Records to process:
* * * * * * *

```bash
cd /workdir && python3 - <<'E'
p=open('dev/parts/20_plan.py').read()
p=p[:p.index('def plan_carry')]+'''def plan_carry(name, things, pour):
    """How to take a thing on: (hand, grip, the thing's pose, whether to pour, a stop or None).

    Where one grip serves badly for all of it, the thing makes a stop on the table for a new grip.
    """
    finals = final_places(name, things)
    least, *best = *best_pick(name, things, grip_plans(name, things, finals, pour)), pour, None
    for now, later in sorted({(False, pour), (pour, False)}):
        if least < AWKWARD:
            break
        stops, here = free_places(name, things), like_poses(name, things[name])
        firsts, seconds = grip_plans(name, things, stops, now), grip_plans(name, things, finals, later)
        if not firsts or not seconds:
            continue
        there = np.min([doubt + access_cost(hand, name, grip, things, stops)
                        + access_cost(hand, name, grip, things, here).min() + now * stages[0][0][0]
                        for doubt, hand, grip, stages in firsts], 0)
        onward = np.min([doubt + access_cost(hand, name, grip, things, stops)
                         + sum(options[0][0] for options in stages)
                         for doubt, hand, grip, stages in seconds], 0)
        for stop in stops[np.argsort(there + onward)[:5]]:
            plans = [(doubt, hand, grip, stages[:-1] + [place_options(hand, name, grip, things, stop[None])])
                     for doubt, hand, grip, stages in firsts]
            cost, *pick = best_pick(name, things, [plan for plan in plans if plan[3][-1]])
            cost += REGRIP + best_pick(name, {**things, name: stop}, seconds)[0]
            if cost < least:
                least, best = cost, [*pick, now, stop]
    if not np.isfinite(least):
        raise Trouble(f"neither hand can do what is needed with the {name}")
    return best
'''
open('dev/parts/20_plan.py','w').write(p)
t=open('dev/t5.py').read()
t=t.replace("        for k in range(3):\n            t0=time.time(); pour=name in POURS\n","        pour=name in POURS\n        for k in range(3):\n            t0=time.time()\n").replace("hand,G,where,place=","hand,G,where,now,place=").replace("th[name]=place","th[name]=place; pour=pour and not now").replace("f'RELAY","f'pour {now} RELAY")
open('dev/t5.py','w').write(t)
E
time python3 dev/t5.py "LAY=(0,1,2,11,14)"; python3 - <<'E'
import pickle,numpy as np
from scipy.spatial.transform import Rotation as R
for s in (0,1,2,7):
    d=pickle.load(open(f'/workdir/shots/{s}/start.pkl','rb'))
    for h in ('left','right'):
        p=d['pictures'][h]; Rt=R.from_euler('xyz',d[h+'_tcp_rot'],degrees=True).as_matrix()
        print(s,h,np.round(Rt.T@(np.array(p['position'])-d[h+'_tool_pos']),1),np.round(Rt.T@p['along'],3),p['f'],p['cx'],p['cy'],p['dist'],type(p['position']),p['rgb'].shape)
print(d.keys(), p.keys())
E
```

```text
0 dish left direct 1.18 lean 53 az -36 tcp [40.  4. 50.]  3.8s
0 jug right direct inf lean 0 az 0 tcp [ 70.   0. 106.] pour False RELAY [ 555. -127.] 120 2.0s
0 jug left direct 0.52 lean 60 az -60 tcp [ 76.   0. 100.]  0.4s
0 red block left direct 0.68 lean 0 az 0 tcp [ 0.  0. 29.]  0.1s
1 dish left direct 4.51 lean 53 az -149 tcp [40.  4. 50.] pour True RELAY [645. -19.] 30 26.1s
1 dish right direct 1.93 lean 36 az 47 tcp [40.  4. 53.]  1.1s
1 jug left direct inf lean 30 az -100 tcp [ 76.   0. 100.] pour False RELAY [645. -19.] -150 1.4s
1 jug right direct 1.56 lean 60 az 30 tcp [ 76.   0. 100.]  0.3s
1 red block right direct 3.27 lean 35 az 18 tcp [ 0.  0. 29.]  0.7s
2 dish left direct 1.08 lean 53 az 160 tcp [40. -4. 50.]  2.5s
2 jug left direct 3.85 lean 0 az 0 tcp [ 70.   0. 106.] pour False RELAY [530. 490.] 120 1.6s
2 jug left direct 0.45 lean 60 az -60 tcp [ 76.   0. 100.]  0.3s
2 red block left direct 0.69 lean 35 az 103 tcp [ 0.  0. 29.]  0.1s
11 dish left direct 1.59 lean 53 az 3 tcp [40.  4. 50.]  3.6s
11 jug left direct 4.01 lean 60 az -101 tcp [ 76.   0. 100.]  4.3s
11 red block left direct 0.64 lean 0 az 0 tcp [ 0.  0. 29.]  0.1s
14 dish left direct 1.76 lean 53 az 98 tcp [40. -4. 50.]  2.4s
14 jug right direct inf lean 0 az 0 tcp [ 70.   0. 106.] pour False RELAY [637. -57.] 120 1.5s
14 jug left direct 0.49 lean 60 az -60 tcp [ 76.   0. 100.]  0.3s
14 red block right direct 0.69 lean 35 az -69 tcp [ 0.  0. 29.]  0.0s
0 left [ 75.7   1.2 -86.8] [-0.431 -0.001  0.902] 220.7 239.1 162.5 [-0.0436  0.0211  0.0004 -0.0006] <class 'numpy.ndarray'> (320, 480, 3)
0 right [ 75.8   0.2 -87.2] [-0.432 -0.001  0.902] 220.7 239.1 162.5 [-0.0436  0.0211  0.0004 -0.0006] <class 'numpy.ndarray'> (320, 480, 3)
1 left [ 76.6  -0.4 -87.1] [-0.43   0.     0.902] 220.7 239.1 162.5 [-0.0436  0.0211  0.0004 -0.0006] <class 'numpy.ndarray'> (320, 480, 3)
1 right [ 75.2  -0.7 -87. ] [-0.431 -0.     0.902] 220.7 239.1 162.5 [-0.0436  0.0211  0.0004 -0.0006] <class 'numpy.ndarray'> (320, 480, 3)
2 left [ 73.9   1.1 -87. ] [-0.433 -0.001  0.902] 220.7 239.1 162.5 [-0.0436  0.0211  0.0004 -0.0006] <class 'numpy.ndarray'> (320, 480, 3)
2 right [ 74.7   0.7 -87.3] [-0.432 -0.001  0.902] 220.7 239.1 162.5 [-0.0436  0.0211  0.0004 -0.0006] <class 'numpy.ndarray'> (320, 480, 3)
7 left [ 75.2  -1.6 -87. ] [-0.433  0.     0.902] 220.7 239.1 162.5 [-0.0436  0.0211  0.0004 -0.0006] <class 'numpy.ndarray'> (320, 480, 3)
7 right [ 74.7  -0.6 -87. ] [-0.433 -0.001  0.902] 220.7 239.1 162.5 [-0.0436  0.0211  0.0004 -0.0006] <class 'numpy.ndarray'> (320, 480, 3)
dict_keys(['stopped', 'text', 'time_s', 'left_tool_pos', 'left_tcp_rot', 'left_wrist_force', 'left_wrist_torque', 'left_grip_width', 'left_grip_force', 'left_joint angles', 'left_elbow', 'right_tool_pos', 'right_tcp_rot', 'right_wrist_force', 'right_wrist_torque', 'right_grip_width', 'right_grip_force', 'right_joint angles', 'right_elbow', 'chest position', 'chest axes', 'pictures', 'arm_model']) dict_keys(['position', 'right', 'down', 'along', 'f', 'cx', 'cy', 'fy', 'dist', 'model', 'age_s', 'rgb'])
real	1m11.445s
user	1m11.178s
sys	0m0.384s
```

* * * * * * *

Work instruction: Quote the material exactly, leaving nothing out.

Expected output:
```bash
cd /workdir && python3 - <<'E'
p=open('dev/parts/20_plan.py').read()
p=p[:p.index('def plan_carry')]+'''def plan_carry(name, things, pour):
    """How to take a thing on: (hand, grip, the thing's pose, whether to pour, a stop or None).

    Where one grip serves badly for all of it, the thing makes a stop on the table for a new grip.
    """
    finals = final_places(name, things)
    least, *best = *best_pick(name, things, grip_plans(name, things, finals, pour)), pour, None
    for now, later in sorted({(False, pour), (pour, False)}):
        if least < AWKWARD:
            break
        stops, here = free_places(name, things), like_poses(name, things[name])
        firsts, seconds = grip_plans(name, things, stops, now), grip_plans(name, things, finals, later)
        if not firsts or not seconds:
            continue
        there = np.min([doubt + access_cost(hand, name, grip, things, stops)
                        + access_cost(hand, name, grip, things, here).min() + now * stages[0][0][0]
                        for doubt, hand, grip, stages in firsts], 0)
        onward = np.min([doubt + access_cost(hand, name, grip, things, stops)
                         + sum(options[0][0] for options in stages)
                         for doubt, hand, grip, stages in seconds], 0)
        for stop in stops[np.argsort(there + onward)[:5]]:
            plans = [(doubt, hand, grip, stages[:-1] + [place_options(hand, name, grip, things, stop[None])])
                     for doubt, hand, grip, stages in firsts]
            cost, *pick = best_pick(name, things, [plan for plan in plans if plan[3][-1]])
            cost += REGRIP + best_pick(name, {**things, name: stop}, seconds)[0]
            if cost < least:
                least, best = cost, [*pick, now, stop]
    if not np.isfinite(least):
        raise Trouble(f"neither hand can do what is needed with the {name}")
    return best
'''
open('dev/parts/20_plan.py','w').write(p)
t=open('dev/t5.py').read()
t=t.replace("        for k in range(3):\n            t0=time.time(); pour=name in POURS\n","        pour=name in POURS\n        for k in range(3):\n            t0=time.time()\n").replace("hand,G,where,place=","hand,G,where,now,place=").replace("th[name]=place","th[name]=place; pour=pour and not now").replace("f'RELAY","f'pour {now} RELAY")
open('dev/t5.py','w').write(t)
E
time python3 dev/t5.py "LAY=(0,1,2,11,14)"; python3 - <<'E'
import pickle,numpy as np
from scipy.spatial.transform import Rotation as R
for s in (0,1,2,7):
    d=pickle.load(open(f'/workdir/shots/{s}/start.pkl','rb'))
    for h in ('left','right'):
        p=d['pictures'][h]; Rt=R.from_euler('xyz',d[h+'_tcp_rot'],degrees=True).as_matrix()
        print(s,h,np.round(Rt.T@(np.array(p['position'])-d[h+'_tool_pos']),1),np.round(Rt.T@p['along'],3),p['f'],p['cx'],p['cy'],p['dist'],type(p['position']),p['rgb'].shape)
print(d.keys(), p.keys())
E
```

```text
0 dish left direct 1.18 lean 53 az -36 tcp [40.  4. 50.]  3.8s
0 jug right direct inf lean 0 az 0 tcp [ 70.   0. 106.] pour False RELAY [ 555. -127.] 120 2.0s
0 jug left direct 0.52 lean 60 az -60 tcp [ 76.   0. 100.]  0.4s
0 red block left direct 0.68 lean 0 az 0 tcp [ 0.  0. 29.]  0.1s
1 dish left direct 4.51 lean 53 az -149 tcp [40.  4. 50.] pour True RELAY [645. -19.] 30 26.1s
1 dish right direct 1.93 lean 36 az 47 tcp [40.  4. 53.]  1.1s
1 jug left direct inf lean 30 az -100 tcp [ 76.   0. 100.] pour False RELAY [645. -19.] -150 1.4s
1 jug right direct 1.56 lean 60 az 30 tcp [ 76.   0. 100.]  0.3s
1 red block right direct 3.27 lean 35 az 18 tcp [ 0.  0. 29.]  0.7s
2 dish left direct 1.08 lean 53 az 160 tcp [40. -4. 50.]  2.5s
2 jug left direct 3.85 lean 0 az 0 tcp [ 70.   0. 106.] pour False RELAY [530. 490.] 120 1.6s
2 jug left direct 0.45 lean 60 az -60 tcp [ 76.   0. 100.]  0.3s
2 red block left direct 0.69 lean 35 az 103 tcp [ 0.  0. 29.]  0.1s
11 dish left direct 1.59 lean 53 az 3 tcp [40.  4. 50.]  3.6s
11 jug left direct 4.01 lean 60 az -101 tcp [ 76.   0. 100.]  4.3s
11 red block left direct 0.64 lean 0 az 0 tcp [ 0.  0. 29.]  0.1s
14 dish left direct 1.76 lean 53 az 98 tcp [40. -4. 50.]  2.4s
14 jug right direct inf lean 0 az 0 tcp [ 70.   0. 106.] pour False RELAY [637. -57.] 120 1.5s
14 jug left direct 0.49 lean 60 az -60 tcp [ 76.   0. 100.]  0.3s
14 red block right direct 0.69 lean 35 az -69 tcp [ 0.  0. 29.]  0.0s
0 left [ 75.7   1.2 -86.8] [-0.431 -0.001  0.902] 220.7 239.1 162.5 [-0.0436  0.0211  0.0004 -0.0006] <class 'numpy.ndarray'> (320, 480, 3)
0 right [ 75.8   0.2 -87.2] [-0.432 -0.001  0.902] 220.7 239.1 162.5 [-0.0436  0.0211  0.0004 -0.0006] <class 'numpy.ndarray'> (320, 480, 3)
1 left [ 76.6  -0.4 -87.1] [-0.43   0.     0.902] 220.7 239.1 162.5 [-0.0436  0.0211  0.0004 -0.0006] <class 'numpy.ndarray'> (320, 480, 3)
1 right [ 75.2  -0.7 -87. ] [-0.431 -0.     0.902] 220.7 239.1 162.5 [-0.0436  0.0211  0.0004 -0.0006] <class 'numpy.ndarray'> (320, 480, 3)
2 left [ 73.9   1.1 -87. ] [-0.433 -0.001  0.902] 220.7 239.1 162.5 [-0.0436  0.0211  0.0004 -0.0006] <class 'numpy.ndarray'> (320, 480, 3)
2 right [ 74.7   0.7 -87.3] [-0.432 -0.001  0.902] 220.7 239.1 162.5 [-0.0436  0.0211  0.0004 -0.0006] <class 'numpy.ndarray'> (320, 480, 3)
7 left [ 75.2  -1.6 -87. ] [-0.433  0.     0.902] 220.7 239.1 162.5 [-0.0436  0.0211  0.0004 -0.0006] <class 'numpy.ndarray'> (320, 480, 3)
7 right [ 74.7  -0.6 -87. ] [-0.433 -0.001  0.902] 220.7 239.1 162.5 [-0.0436  0.0211  0.0004 -0.0006] <class 'numpy.ndarray'> (320, 480, 3)
dict_keys(['stopped', 'text', 'time_s', 'left_tool_pos', 'left_tcp_rot', 'left_wrist_force', 'left_wrist_torque', 'left_grip_width', 'left_grip_force', 'left_joint angles', 'left_elbow', 'right_tool_pos', 'right_tcp_rot', 'right_wrist_force', 'right_wrist_torque', 'right_grip_width', 'right_grip_force', 'right_joint angles', 'right_elbow', 'chest position', 'chest axes', 'pictures', 'arm_model']) dict_keys(['position', 'right', 'down', 'along', 'f', 'cx', 'cy', 'fy', 'dist', 'model', 'age_s', 'rgb'])
real	1m11.445s
user	1m11.178s
sys	0m0.384s
```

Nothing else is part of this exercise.